In “Urgent! Strategies to Control Urgency, Reduce Stress and Increase Productivity,” Dermot Crowley presents a powerful framework for individuals seeking to master the art of managing urgency in their personal and professional lives.

Crowley explores the root causes of urgency and offers practical strategies to minimize its negative impact on stress levels and productivity. The book delves into the importance of prioritization, effective communication, and setting clear boundaries to maintain a healthy work-life balance.

Crowley emphasizes the significance of developing a proactive mindset, embracing mindfulness techniques, and cultivating resilience in the face of challenging situations. Through real-life examples and actionable insights, readers gain the tools necessary to reduce stress, enhance focus, and optimize their productivity in an increasingly demanding world.

Review

Dermot Crowley’s “Urgent!” is a must-read for anyone seeking to take control of their time and lead a more fulfilling life. Crowley’s writing style is engaging and accessible, making complex concepts easy to grasp and implement.
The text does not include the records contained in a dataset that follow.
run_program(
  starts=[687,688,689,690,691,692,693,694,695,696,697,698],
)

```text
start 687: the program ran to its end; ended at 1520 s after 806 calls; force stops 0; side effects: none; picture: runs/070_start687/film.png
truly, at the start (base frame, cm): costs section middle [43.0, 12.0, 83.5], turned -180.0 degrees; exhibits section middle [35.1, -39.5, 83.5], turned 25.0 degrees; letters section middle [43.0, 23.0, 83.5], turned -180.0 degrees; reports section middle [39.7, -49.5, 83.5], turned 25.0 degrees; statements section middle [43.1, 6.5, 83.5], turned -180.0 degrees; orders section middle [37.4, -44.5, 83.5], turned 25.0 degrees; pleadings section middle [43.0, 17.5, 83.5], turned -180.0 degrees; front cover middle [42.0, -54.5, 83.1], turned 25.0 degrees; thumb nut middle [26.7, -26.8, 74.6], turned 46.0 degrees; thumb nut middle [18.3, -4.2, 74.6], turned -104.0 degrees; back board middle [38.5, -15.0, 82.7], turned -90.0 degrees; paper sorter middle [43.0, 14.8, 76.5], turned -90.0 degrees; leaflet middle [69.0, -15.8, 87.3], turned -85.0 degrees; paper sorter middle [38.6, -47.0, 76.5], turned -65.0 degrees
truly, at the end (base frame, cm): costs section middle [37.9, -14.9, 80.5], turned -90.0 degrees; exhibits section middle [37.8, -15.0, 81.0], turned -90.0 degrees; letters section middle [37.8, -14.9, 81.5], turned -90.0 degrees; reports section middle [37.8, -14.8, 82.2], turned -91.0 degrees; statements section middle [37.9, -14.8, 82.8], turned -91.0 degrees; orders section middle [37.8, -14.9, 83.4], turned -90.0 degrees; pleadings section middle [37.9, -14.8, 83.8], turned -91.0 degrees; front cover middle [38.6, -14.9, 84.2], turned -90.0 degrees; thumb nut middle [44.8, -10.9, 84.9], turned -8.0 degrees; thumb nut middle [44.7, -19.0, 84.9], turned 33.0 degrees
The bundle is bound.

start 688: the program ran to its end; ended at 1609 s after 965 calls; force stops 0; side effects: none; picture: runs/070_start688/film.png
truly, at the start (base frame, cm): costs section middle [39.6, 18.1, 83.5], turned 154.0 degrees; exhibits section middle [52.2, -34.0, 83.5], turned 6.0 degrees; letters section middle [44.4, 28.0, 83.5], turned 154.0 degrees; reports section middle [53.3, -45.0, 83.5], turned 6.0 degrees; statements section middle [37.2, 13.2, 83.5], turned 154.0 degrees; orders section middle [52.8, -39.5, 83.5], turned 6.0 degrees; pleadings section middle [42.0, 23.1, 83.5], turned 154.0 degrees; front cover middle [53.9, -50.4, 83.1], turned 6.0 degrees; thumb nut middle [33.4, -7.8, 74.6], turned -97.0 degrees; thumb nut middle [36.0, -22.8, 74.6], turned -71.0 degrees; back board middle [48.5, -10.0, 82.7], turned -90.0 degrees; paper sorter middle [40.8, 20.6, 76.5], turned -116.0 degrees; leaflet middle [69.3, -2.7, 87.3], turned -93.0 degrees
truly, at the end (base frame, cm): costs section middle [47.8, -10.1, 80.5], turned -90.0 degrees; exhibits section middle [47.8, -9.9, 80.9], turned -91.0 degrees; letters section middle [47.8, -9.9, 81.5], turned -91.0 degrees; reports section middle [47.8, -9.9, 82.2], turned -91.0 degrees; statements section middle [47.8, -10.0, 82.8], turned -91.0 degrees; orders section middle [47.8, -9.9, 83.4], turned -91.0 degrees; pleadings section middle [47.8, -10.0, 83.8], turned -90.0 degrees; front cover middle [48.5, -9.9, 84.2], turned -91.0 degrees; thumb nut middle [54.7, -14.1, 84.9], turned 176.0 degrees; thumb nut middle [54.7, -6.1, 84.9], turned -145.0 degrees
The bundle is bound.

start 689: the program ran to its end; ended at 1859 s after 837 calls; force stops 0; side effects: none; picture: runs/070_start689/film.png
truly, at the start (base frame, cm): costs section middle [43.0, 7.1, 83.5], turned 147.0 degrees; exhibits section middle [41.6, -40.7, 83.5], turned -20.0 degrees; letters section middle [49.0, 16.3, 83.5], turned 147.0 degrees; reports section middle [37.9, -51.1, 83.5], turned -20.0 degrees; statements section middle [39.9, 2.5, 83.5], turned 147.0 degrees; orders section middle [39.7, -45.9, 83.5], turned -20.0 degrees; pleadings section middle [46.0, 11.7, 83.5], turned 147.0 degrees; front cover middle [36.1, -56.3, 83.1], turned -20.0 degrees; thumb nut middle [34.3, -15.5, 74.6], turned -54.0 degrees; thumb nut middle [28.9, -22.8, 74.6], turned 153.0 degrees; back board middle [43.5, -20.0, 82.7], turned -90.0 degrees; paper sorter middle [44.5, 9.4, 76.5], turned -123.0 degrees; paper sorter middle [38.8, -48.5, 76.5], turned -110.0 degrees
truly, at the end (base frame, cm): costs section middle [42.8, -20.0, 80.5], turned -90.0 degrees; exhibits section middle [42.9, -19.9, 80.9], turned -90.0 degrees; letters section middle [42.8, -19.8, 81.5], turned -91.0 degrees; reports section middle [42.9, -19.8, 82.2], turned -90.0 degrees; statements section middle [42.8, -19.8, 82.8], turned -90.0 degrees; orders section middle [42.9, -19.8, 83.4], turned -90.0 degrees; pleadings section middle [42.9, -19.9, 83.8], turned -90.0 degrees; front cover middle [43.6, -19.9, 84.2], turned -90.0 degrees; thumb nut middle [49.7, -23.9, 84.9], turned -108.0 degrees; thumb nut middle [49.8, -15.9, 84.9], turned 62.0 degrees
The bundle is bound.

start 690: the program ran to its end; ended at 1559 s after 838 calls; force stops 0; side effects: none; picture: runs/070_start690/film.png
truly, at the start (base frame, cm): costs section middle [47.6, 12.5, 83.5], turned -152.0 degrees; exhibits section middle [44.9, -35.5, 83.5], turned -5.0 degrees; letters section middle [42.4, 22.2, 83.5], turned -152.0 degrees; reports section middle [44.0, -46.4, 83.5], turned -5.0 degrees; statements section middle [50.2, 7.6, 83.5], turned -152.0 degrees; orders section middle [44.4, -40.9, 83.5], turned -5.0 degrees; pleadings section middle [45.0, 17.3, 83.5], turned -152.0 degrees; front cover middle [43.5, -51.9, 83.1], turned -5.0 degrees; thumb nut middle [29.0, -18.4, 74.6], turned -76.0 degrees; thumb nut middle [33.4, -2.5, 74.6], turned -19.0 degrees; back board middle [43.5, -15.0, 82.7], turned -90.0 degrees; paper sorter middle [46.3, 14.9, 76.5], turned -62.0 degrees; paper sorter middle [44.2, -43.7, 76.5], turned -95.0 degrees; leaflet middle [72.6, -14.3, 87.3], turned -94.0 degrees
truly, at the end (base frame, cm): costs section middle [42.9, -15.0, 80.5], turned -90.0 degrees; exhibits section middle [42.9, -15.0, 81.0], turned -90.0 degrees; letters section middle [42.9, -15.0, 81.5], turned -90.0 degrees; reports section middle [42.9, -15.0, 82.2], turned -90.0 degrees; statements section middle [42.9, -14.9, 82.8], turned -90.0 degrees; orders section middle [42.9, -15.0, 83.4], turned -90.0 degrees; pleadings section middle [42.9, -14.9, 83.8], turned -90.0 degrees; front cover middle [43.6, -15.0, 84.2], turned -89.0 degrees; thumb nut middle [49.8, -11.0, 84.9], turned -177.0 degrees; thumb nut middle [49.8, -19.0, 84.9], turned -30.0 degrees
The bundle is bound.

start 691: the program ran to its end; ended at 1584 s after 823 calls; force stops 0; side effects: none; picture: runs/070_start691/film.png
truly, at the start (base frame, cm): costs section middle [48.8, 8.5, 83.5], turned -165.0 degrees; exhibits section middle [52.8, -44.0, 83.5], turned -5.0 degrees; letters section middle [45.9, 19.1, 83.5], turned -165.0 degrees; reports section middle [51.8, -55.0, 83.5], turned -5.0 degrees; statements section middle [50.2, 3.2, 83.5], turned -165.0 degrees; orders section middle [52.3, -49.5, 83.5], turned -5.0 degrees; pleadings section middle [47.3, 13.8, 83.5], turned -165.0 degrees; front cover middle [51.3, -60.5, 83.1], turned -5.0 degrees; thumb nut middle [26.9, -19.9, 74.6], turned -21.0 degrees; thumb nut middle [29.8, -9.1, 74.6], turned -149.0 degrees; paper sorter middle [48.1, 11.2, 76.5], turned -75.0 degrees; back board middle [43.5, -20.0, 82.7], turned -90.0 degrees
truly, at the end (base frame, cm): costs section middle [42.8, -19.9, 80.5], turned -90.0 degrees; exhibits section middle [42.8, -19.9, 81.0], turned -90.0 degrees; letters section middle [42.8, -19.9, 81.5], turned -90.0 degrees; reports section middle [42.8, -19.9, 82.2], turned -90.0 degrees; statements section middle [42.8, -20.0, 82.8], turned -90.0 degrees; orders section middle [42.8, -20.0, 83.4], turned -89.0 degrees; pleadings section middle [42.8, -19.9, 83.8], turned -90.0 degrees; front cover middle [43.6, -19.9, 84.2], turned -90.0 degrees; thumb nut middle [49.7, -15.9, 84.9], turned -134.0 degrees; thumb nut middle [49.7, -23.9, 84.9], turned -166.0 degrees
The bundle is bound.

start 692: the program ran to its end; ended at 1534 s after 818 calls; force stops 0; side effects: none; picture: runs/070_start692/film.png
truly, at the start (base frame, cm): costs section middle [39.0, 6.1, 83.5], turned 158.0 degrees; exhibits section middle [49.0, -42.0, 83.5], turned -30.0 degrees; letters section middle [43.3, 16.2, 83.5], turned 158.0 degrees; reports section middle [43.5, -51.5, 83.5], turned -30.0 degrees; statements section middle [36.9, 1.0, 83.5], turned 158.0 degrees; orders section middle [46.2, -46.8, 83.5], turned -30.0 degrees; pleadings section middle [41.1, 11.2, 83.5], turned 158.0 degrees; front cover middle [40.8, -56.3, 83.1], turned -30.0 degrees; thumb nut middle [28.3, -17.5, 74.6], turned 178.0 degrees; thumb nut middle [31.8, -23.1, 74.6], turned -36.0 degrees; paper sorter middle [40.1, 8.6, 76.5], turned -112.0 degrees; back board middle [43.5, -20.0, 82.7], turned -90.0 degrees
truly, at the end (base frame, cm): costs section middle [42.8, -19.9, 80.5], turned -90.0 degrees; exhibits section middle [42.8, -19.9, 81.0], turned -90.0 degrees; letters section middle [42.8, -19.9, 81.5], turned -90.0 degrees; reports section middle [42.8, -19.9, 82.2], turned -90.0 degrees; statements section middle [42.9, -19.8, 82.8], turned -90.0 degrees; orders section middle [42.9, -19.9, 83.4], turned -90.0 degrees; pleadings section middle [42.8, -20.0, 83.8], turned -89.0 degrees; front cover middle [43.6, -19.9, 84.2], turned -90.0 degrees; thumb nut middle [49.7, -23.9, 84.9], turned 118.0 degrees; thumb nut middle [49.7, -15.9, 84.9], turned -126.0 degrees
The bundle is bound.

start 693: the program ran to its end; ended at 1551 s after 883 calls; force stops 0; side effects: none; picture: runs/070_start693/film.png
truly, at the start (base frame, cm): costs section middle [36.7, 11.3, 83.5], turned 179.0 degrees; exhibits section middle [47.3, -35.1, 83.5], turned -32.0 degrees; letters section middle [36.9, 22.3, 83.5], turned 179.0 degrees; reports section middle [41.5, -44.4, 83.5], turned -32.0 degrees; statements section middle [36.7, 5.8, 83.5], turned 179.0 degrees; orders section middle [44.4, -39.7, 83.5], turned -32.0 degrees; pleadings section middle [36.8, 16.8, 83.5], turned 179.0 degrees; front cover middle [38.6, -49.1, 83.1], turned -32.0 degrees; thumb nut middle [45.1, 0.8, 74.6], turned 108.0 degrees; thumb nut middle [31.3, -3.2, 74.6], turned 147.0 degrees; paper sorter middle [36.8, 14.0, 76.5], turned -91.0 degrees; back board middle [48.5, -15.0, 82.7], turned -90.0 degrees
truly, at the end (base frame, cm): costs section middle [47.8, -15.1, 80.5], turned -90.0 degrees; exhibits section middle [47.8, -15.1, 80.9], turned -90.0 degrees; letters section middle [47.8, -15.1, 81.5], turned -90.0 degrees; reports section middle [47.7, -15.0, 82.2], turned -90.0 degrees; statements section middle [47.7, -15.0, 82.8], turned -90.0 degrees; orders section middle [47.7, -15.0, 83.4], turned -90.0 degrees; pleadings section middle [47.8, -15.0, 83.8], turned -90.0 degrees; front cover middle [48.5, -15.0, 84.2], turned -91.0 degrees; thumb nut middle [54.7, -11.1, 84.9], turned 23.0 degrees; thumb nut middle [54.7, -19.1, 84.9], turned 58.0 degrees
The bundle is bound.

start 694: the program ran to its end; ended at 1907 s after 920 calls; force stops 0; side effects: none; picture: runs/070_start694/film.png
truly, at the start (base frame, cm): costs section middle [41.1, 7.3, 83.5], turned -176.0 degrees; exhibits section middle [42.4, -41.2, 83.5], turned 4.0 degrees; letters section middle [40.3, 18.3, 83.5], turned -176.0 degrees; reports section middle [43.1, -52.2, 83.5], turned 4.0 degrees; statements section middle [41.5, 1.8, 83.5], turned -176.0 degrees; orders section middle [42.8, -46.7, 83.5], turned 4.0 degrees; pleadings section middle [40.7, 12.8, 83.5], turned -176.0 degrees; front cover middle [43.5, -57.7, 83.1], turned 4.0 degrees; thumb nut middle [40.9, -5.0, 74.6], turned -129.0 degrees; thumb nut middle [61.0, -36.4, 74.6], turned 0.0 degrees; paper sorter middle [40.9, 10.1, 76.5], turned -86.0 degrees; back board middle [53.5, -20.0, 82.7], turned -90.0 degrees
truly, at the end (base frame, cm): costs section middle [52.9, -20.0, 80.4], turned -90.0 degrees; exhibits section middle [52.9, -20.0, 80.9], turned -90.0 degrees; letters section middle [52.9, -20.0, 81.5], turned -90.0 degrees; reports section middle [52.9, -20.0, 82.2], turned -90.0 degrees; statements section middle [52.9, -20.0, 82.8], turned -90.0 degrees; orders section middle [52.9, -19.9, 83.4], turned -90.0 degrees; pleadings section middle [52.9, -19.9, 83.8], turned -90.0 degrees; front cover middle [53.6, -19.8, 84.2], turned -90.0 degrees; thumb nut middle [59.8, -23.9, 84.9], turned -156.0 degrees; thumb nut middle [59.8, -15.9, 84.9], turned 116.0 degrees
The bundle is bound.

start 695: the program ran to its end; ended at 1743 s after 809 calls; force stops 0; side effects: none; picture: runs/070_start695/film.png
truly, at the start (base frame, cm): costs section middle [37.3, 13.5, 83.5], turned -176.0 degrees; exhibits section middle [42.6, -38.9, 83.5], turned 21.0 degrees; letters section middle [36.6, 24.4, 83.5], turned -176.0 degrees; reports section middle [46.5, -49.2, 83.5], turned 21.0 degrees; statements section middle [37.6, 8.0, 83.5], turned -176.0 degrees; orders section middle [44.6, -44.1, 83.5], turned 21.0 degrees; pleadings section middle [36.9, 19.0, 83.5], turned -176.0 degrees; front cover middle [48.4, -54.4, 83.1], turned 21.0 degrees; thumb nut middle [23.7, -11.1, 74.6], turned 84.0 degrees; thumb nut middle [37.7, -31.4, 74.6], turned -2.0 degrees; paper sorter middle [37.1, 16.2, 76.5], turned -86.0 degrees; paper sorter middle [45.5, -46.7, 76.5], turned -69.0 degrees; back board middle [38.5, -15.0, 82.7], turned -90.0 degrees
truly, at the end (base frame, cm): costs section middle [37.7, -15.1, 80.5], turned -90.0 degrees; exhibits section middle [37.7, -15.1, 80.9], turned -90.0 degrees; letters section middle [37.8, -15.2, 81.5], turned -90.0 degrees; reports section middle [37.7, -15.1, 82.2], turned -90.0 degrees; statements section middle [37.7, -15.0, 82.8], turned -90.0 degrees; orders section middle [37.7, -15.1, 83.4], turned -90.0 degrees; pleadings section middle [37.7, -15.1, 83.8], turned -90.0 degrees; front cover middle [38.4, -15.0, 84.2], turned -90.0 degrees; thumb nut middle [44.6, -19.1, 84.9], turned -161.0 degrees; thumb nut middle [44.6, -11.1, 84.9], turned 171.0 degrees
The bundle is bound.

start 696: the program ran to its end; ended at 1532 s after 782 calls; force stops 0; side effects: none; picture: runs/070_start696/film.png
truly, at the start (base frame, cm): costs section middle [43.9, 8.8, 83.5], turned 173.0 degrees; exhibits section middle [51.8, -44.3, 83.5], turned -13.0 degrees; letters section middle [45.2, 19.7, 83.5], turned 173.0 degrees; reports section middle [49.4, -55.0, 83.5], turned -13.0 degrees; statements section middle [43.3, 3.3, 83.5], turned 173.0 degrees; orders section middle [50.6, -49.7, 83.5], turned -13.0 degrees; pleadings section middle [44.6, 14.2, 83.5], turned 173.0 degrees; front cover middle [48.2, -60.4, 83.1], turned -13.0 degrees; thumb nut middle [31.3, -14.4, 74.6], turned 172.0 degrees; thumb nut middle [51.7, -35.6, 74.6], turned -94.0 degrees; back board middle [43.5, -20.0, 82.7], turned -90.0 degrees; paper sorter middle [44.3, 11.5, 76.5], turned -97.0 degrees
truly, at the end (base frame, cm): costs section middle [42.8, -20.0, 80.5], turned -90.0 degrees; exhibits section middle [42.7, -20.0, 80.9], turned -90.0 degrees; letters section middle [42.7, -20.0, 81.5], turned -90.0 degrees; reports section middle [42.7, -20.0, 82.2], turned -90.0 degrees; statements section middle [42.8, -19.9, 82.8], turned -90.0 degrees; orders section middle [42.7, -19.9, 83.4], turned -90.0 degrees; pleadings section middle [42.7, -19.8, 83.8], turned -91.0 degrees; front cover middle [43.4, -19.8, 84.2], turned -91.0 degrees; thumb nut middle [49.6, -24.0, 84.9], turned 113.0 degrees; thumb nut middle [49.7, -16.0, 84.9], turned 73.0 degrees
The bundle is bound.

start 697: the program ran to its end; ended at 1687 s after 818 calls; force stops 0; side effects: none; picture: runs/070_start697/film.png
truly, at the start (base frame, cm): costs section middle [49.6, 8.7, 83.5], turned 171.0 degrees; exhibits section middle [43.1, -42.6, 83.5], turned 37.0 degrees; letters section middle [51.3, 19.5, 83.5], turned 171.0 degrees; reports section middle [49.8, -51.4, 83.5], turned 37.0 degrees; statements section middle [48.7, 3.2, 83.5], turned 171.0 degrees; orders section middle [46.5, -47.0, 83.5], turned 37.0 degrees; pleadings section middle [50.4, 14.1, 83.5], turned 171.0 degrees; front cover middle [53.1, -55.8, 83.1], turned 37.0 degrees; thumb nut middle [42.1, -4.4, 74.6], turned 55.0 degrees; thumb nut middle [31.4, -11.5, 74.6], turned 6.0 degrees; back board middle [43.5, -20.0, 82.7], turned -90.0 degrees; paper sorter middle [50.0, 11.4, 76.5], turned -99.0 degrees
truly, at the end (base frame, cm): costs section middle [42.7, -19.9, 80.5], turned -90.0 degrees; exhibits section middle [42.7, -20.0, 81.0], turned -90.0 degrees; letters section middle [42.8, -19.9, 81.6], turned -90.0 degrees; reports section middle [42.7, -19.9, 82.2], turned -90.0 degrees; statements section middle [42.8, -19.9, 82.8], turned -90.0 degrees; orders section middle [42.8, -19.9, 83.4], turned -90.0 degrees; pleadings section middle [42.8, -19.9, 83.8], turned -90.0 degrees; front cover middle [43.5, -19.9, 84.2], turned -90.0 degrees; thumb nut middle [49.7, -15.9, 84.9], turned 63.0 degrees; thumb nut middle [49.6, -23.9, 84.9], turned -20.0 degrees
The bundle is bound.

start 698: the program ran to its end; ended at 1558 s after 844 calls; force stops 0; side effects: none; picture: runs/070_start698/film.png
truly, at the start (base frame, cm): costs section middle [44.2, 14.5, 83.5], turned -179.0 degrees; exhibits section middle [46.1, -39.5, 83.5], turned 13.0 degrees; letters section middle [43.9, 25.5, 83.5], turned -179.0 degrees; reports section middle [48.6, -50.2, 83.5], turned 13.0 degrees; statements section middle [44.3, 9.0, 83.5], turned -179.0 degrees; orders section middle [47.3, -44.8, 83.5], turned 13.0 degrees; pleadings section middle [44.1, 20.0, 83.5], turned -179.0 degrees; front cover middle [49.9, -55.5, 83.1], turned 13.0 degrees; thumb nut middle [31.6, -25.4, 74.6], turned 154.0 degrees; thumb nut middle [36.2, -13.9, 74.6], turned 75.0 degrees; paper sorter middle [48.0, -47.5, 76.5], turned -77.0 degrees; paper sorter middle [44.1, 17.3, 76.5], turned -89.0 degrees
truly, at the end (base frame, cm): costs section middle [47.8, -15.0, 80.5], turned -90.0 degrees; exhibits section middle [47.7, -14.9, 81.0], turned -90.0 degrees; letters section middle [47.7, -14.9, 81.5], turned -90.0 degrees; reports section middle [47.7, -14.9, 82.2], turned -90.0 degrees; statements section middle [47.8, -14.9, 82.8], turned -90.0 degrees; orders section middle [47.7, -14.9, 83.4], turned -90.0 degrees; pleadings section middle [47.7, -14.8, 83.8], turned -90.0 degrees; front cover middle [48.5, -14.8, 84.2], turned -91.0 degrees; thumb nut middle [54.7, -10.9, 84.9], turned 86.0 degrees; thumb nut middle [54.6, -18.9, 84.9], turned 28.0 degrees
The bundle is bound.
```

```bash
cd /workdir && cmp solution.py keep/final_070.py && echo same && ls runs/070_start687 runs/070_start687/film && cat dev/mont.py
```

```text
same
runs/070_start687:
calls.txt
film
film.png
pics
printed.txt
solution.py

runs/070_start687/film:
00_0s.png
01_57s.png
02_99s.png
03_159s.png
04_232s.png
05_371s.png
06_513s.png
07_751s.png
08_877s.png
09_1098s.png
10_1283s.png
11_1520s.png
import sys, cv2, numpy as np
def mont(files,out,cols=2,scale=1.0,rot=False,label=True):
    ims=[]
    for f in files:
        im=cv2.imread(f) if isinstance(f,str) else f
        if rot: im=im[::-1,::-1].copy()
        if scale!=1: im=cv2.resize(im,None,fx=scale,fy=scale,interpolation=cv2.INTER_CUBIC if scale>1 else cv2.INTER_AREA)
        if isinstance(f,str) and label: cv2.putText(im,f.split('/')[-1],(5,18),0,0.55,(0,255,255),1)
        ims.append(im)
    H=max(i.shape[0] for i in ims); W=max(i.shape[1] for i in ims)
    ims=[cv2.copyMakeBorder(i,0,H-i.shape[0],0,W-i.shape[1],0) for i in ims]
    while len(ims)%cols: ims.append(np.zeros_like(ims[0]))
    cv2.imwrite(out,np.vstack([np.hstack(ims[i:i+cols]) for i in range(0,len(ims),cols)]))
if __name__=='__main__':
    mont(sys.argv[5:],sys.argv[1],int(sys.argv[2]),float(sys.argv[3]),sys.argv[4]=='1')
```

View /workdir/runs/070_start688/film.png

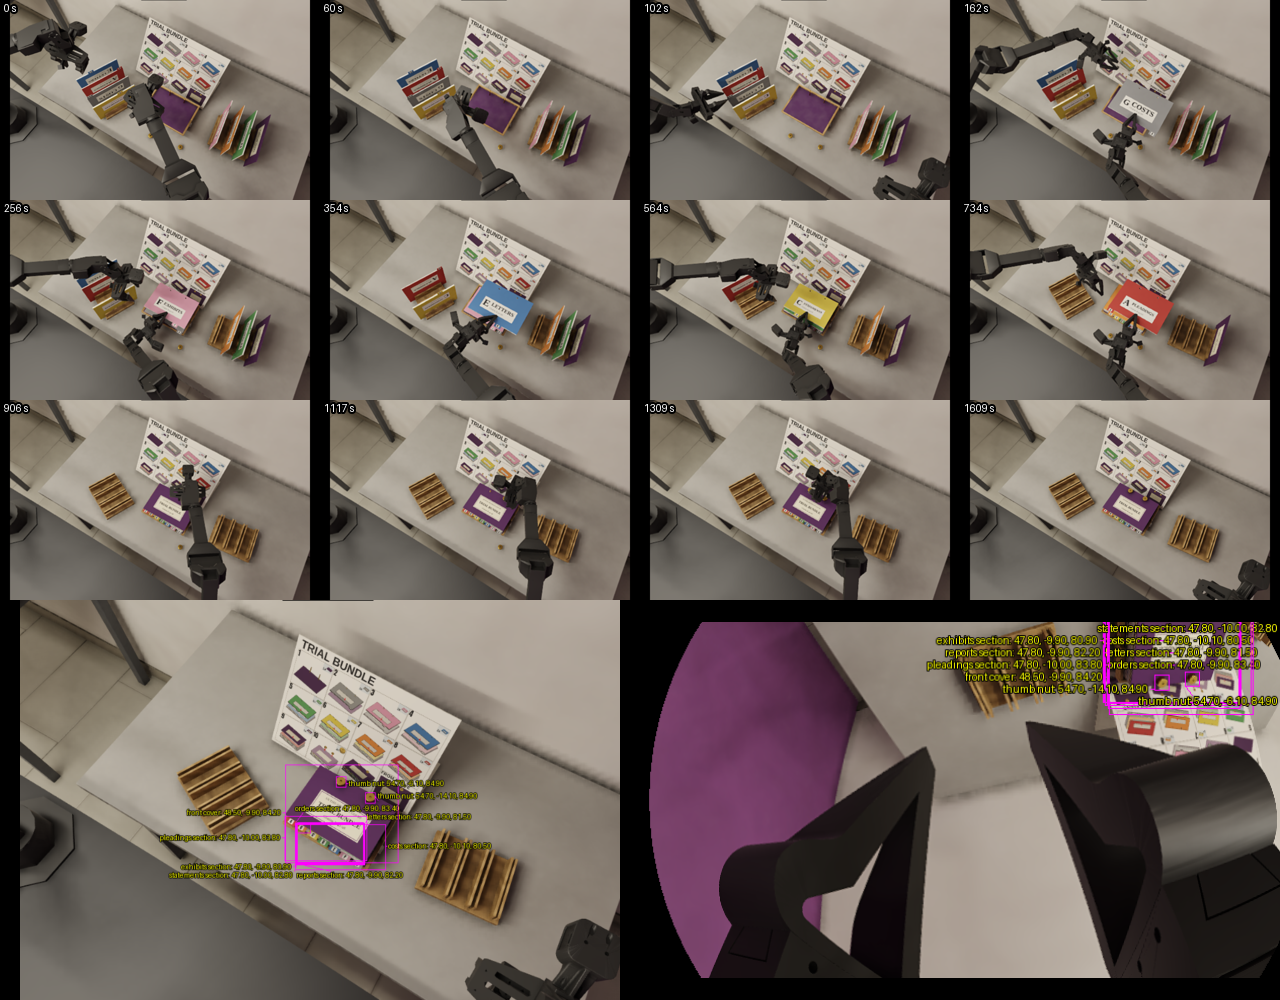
The book’s well-structured chapters and practical exercises guide readers through a transformative journey of self-discovery and empowerment. Crowley’s expertise in productivity and stress management shines through as he provides invaluable insights and strategies backed by research and real-world applications.

The book’s holistic approach addresses the interconnectedness of urgency, stress, and productivity, offering a comprehensive roadmap for lasting change. While some readers may find certain strategies more applicable than others, the overall message of the book is universally relevant and empowering.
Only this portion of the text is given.